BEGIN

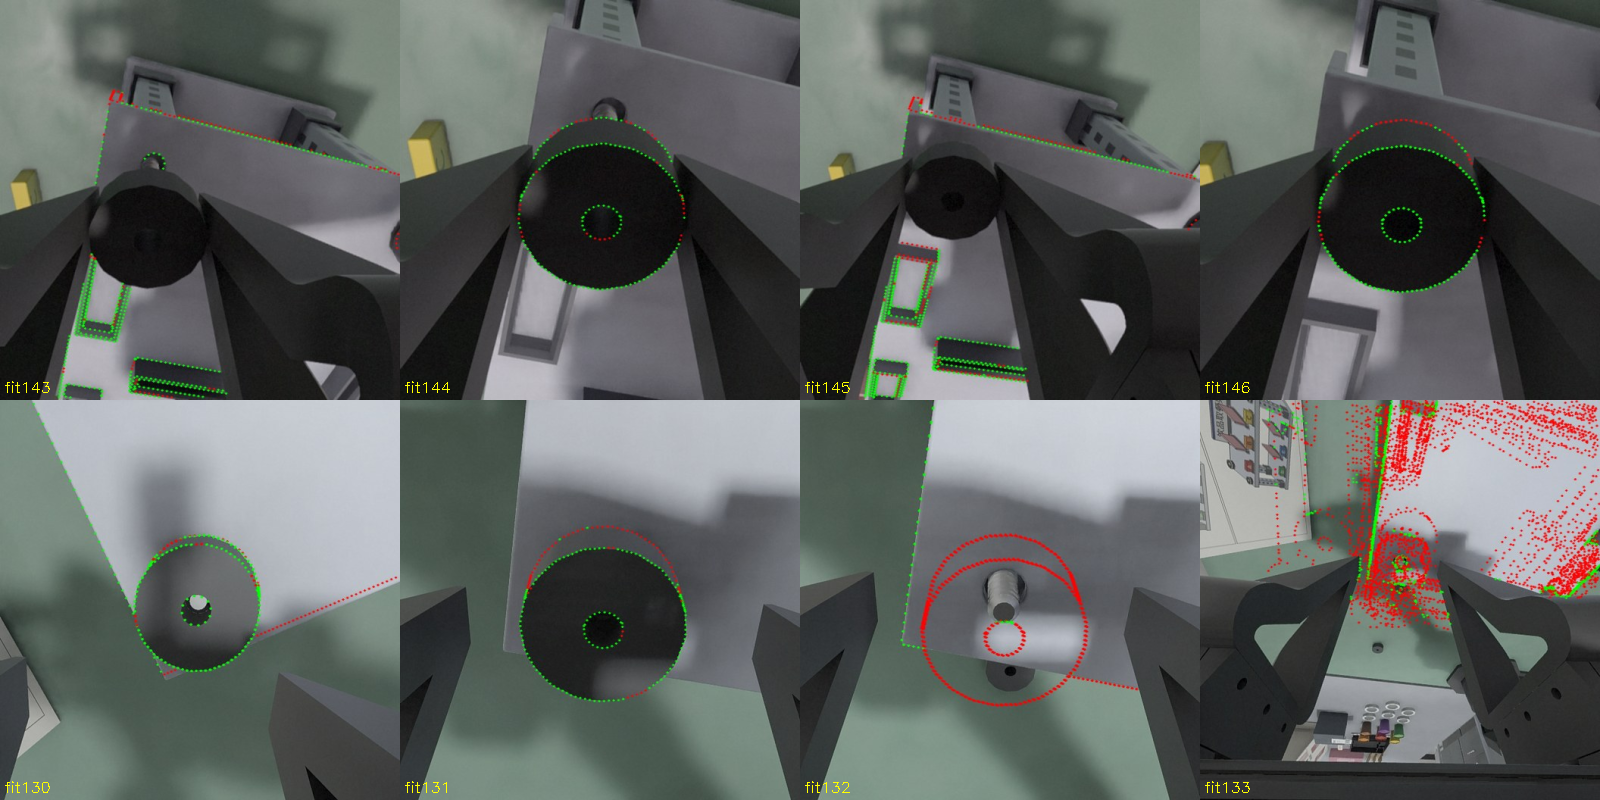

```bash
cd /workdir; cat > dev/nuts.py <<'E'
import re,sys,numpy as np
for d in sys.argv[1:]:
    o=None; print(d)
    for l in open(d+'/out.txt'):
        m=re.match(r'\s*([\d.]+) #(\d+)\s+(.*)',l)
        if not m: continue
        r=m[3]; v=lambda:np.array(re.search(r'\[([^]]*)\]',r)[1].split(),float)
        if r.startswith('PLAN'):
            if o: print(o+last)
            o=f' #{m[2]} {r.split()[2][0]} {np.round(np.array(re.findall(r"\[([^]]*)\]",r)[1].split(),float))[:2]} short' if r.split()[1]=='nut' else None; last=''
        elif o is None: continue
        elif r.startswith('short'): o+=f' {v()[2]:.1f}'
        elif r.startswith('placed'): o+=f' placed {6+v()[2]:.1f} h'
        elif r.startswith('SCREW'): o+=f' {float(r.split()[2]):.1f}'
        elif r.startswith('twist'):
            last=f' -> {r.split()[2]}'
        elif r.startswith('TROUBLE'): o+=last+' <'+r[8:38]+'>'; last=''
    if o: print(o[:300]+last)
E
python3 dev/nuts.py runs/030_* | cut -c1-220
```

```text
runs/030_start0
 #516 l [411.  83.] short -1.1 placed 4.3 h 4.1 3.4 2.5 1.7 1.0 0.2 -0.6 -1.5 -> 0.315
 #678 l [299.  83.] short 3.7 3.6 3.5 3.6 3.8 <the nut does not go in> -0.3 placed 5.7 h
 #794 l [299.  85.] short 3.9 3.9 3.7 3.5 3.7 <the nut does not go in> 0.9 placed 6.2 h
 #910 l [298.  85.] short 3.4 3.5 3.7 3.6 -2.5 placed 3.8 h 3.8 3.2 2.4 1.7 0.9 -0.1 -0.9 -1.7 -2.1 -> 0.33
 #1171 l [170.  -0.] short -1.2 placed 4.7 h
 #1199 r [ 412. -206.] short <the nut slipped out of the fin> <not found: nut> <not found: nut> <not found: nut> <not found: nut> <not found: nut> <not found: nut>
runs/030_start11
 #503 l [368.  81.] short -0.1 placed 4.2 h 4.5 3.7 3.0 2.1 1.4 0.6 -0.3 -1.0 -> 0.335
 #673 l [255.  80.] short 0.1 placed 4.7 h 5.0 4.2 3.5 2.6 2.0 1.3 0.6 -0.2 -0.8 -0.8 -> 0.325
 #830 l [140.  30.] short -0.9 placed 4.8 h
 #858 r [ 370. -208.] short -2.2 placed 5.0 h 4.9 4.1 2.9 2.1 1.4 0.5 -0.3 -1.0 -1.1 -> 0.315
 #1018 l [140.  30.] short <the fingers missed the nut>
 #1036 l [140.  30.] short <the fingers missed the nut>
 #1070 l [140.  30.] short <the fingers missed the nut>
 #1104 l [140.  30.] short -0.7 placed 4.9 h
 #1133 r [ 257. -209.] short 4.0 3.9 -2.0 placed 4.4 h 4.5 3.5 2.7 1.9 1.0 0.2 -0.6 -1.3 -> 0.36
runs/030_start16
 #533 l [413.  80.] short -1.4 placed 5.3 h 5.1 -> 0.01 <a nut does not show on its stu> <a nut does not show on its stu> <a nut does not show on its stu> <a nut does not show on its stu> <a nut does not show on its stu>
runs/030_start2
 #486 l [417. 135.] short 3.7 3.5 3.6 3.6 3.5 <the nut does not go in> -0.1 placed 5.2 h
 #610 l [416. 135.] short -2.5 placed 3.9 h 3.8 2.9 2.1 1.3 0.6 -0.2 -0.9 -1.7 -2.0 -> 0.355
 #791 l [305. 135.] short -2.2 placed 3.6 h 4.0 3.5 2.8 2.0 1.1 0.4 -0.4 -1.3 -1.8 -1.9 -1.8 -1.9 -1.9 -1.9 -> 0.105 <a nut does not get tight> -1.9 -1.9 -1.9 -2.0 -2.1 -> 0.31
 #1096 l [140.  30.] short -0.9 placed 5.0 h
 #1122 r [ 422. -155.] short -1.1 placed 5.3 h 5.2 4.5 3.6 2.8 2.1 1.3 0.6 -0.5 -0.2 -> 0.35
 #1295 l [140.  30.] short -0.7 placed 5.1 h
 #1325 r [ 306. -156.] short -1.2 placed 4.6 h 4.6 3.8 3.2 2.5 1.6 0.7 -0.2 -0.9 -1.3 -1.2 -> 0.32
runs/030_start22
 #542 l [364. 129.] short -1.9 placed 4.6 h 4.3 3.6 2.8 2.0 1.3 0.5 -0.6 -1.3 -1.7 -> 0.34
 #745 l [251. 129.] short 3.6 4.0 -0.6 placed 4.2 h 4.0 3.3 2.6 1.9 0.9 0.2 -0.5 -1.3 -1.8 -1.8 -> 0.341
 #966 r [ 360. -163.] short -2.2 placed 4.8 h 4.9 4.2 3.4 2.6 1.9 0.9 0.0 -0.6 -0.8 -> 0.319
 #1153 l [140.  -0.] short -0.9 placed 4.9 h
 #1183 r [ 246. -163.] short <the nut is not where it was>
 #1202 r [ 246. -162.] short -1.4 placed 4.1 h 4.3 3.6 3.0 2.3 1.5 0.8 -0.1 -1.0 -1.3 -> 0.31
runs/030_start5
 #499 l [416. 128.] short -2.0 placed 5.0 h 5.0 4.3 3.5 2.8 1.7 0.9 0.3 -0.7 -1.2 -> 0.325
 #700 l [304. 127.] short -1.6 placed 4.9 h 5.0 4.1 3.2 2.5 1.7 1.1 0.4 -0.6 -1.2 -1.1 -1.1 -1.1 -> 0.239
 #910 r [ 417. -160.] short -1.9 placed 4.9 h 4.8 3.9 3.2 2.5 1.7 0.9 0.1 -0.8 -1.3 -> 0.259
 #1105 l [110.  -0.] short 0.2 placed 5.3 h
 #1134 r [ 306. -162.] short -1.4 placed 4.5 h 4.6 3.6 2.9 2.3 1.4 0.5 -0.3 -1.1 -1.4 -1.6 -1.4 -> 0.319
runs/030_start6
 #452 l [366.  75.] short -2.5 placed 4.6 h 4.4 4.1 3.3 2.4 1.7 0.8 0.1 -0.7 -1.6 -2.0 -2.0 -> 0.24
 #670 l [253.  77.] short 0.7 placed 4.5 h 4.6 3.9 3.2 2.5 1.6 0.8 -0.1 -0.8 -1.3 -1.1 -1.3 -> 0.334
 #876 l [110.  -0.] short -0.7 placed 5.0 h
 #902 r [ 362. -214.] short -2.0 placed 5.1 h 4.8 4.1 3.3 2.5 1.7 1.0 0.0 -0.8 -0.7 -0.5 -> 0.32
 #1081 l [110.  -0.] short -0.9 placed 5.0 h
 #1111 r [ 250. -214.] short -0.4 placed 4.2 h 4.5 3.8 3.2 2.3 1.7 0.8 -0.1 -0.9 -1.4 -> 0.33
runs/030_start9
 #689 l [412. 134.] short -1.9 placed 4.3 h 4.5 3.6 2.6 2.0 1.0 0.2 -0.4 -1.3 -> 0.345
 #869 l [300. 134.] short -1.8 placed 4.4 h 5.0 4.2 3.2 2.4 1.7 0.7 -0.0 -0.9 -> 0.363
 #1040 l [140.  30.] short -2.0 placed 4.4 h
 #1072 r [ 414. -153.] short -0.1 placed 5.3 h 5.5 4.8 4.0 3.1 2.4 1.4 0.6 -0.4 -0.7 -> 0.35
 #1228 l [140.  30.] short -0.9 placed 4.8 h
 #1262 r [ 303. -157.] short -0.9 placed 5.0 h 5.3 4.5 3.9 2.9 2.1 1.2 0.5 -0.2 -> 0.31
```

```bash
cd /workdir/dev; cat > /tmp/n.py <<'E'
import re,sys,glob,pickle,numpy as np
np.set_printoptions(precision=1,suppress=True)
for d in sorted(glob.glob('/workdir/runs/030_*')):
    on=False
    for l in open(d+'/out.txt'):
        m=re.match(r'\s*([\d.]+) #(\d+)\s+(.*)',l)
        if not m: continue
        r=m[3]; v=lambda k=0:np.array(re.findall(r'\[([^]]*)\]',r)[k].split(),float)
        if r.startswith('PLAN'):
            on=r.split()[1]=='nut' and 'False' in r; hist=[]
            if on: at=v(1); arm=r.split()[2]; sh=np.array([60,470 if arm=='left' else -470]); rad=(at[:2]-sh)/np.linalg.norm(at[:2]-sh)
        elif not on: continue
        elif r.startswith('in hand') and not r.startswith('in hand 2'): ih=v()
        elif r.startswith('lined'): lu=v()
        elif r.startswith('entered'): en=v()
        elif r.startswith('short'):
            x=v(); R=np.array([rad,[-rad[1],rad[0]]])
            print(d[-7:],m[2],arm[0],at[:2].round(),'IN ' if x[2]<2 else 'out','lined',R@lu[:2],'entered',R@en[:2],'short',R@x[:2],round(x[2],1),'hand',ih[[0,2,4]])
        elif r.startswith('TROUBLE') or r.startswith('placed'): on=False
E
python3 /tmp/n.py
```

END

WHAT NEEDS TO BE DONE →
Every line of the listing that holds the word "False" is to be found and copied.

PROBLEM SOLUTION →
    on=False
            on=r.split()[1]=='nut' and 'False' in r; hist=[]
        elif r.startswith('TROUBLE') or r.startswith('placed'): on=False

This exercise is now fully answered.